The Colombian police arrested Dolly Cifuentes Villa, accused of laundering money for the fugitive head of the Sinaloa cartel, Joaquín “Chapo” Guzmán, in a sign of the ties that link Colombian drug-trafficking groups with those of Mexico.
The Colombian police arrested Dolly Cifuentes Villa, accused of laundering money for the fugitive head of the Sinaloa cartel, Joaquín “Chapo” Guzmán, in a sign of the ties that link Colombian drug-trafficking groups with those of Mexico.
Cifuentes, 47 years old, was arrested in Envigado, near the city of Medellín, 220 kilometers northwest of Bogotá, in an operation that had U.S. support.
“She dedicated herself to generating an entire criminal enterprise around El Chapo Guzmán, based especially on the establishment of a spectrum of businesses that operated through straw men to launder assets for the Sinaloa cartel,” explained Gen. Oscar Naranjo, director of the Colombian police.

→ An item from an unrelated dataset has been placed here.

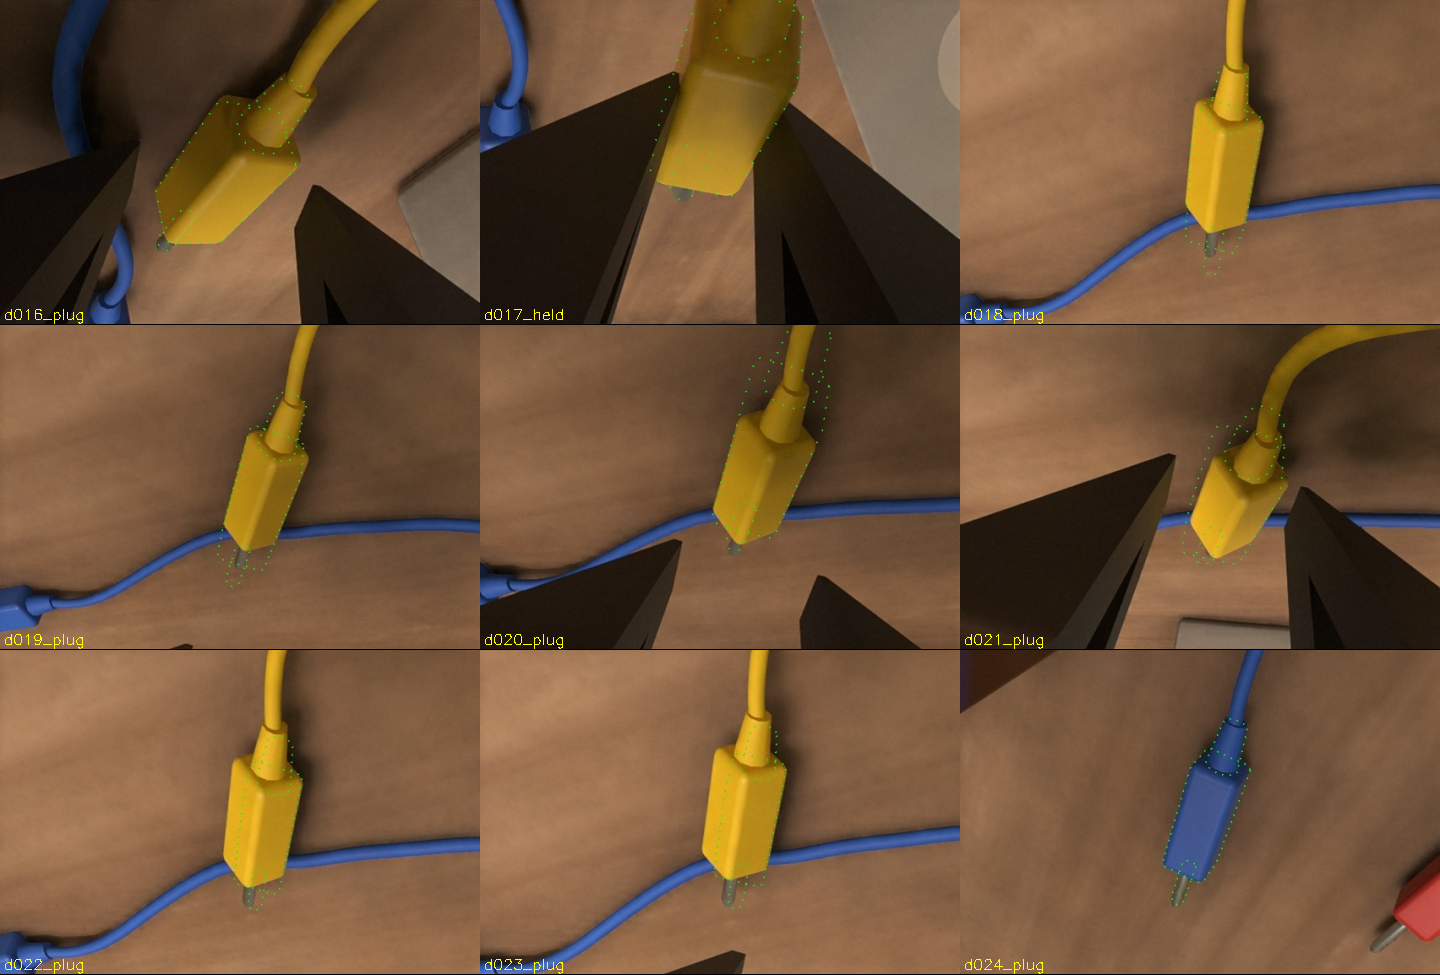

Cifuentes Villa opened import offices in Colombia, Panama, Mexico, Brazil, and the United States, valued at more than 200 million dollars. Through those offices, Guzmán laundered sums of money in the millions and accumulated abundant wealth in real estate, Naranjo affirmed.
Cifuentes Villa, sought for extradition by the United States, is the sister of Francisco Cifuentes, murdered in 2007, who was the personal pilot of the slain head of the Medellín cartel, Pablo Escobar.
According to the U.S. Drug Enforcement Agency (DEA), other siblings of the detainee partnered with Guzmán and sent 30 tons of cocaine to North America in the last three years.
The Sinaloa cartel has consolidated its position as the dominant drug-trafficking group in Mexico due to its ability to corrupt authorities and the diversification and internationalization of its activities.
In recent years, the Colombian cartels have become partners of and cocaine suppliers to the Mexicans, who now control the business and are waging a bloody war against President Felipe Calderón’s administration.